MOSES LAKE - It's in the very early stages, but Samaritan Healthcare officials are working on a plan to remodel Samaritan Clinic's first floor.

A preliminary plan was presented to a subcommittee of the hospital's board of commissioners, Chief Executive Officer Tom Thompson said at the board's last meeting. The finance committee asked for more information before forwarding a plan to the full board, Thompson said.

The idea is to make the first floor more efficient and easier for patients to navigate, he said.

In other business, Chief Financial Officer Tom Legel reported the hospital is showing a profit for 2013, making more money through the end of August than during the same period in 2012.

The hospital made a $649,752 profit in August, about 11 percent above budget projections, Legel said. For 2013 through the end of August, the hospital has turned a profit of $3.5 million, which is about 15 percent below the budget projection.

Primarily that reflects a decline in the number of tests ordered through the emergency room, Legel said. In January the hospital hired a new physician group to offer emergency room services, he said.

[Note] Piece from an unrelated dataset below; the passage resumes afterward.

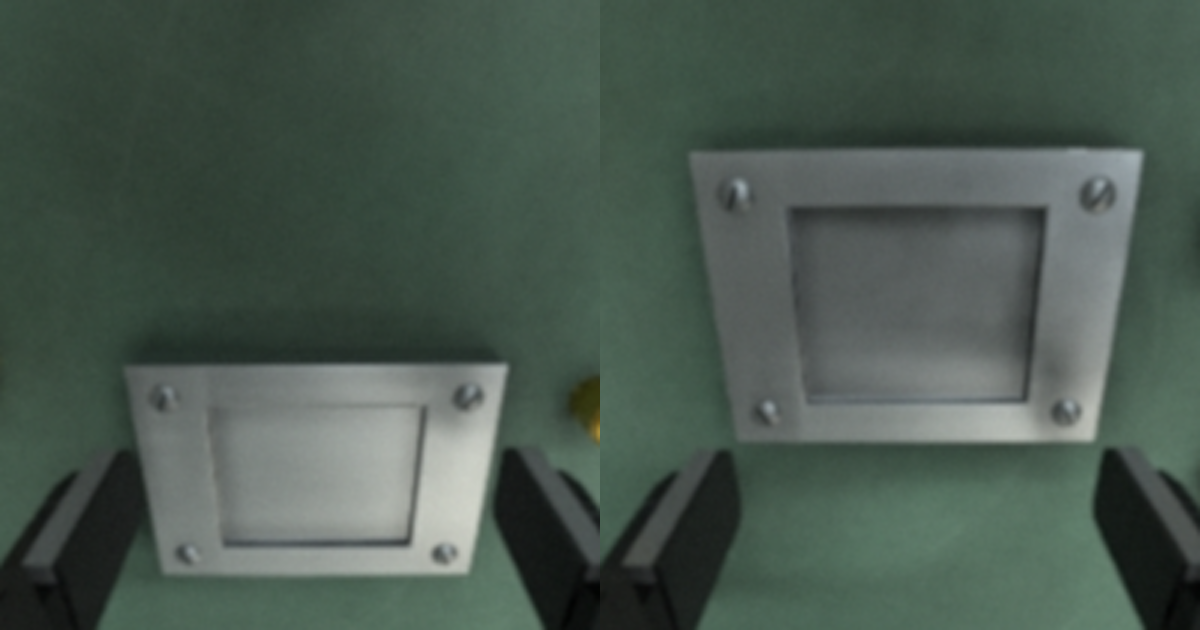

The hospital came from a $1.6 million operating loss in 2009 to a $4.9 million operating profit in 2012, Legel said, and is on track to finish 2013 with a profit in excess of $5 million.

Legel said the hospital's bad debt and charity care are about where the hospital projected and are going down. Currently the hospital's contractual allowance is about 53 percent, he said; the contractual allowance is the difference between what the hospital charges for services and what it actually receives in reimbursement from insurers.

Legel said a write-off of about 47 percent sounds like a lot, but that's below the national average for hospitals. In 2013 the number of patients with private insurance is up about 1.5 percent and Medicare and Medicaid patients is down about 1.5 percent, he said. Medicare and Medicaid reimbursement traditionally is less than private insurers, he said.